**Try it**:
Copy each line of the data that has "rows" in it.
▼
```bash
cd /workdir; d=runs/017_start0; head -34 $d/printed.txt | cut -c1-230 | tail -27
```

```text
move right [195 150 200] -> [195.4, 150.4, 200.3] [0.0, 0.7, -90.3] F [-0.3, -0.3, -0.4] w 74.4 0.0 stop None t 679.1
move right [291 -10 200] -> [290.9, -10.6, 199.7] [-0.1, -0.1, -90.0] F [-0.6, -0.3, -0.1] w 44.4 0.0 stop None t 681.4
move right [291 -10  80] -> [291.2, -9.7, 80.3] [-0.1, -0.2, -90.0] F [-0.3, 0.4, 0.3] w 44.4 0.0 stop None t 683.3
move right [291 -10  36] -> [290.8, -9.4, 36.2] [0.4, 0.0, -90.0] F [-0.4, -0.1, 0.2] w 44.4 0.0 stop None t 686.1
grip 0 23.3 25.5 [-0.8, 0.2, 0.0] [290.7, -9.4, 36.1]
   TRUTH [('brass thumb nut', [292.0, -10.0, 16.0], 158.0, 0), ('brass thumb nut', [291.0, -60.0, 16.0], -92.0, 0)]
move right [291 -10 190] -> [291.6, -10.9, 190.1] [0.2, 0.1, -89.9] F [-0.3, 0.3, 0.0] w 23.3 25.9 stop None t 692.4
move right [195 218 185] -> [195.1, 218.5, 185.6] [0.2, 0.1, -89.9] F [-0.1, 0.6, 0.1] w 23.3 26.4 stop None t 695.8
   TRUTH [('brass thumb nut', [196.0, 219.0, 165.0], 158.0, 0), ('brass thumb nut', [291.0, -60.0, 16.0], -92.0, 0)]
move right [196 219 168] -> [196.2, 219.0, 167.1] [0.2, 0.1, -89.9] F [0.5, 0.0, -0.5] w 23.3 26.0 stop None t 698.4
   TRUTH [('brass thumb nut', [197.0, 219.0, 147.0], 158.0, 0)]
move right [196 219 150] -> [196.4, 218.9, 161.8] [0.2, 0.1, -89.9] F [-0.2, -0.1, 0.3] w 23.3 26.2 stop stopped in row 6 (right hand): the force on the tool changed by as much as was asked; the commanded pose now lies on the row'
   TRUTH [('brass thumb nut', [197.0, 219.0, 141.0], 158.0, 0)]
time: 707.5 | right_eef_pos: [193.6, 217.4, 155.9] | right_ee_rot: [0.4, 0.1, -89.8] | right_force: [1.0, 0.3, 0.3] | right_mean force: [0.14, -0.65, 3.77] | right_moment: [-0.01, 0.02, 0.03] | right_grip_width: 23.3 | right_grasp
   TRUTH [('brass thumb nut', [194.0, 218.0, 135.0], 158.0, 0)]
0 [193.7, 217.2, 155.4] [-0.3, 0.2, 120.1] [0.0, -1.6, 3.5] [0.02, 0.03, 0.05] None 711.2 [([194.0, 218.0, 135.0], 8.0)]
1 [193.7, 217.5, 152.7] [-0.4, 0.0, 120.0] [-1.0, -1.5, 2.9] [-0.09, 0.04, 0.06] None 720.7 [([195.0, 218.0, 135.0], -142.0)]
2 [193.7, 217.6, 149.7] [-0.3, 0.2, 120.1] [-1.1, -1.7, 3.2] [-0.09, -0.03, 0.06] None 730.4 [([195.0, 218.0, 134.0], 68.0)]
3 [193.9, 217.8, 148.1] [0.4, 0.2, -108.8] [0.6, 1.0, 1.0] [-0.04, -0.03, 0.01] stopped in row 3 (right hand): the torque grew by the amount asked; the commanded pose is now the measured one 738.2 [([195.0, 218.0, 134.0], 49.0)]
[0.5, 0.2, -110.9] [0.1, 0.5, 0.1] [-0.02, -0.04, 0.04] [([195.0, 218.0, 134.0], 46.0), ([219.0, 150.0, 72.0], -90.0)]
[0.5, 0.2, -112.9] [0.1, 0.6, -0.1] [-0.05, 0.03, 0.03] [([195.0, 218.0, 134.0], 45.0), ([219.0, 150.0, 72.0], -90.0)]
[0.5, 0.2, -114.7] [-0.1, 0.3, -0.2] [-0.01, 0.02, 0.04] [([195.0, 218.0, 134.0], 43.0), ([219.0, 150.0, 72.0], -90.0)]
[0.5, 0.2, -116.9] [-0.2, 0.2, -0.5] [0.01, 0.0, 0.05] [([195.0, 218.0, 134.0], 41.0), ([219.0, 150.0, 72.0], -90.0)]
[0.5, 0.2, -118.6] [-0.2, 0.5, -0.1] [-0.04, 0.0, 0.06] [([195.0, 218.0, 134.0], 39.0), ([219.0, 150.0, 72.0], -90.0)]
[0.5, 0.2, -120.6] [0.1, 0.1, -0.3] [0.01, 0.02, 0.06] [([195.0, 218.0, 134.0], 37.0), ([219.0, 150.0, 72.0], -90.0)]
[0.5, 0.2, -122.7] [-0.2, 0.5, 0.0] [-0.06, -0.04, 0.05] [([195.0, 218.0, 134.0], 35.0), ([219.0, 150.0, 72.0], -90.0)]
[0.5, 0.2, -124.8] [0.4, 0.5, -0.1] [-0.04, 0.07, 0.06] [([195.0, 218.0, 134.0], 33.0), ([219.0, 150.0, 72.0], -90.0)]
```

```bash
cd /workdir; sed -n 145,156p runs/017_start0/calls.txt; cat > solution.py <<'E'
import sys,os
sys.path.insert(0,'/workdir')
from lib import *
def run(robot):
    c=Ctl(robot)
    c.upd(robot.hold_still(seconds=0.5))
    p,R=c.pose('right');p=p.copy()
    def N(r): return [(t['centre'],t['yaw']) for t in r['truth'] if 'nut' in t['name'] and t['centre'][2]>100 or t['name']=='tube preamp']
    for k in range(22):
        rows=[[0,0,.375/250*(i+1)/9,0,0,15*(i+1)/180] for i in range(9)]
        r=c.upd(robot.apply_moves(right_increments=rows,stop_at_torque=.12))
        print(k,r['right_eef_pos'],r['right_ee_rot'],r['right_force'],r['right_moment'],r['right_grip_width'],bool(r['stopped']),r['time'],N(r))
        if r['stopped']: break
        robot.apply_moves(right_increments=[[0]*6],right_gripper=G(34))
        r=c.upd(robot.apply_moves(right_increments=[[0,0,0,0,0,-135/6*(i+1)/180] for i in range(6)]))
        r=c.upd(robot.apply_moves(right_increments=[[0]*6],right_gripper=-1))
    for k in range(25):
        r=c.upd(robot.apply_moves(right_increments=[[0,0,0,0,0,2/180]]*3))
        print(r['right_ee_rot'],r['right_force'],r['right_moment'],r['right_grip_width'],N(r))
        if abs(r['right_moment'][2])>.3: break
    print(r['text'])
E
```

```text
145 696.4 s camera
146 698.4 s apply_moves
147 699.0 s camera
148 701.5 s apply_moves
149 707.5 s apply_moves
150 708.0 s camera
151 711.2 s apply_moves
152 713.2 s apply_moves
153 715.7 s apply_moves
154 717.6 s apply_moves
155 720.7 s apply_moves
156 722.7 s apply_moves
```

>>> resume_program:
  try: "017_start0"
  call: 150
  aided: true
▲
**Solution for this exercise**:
        rows=[[0,0,.375/250*(i+1)/9,0,0,15*(i+1)/180] for i in range(9)]
        r=c.upd(robot.apply_moves(right_increments=rows,stop_at_torque=.12))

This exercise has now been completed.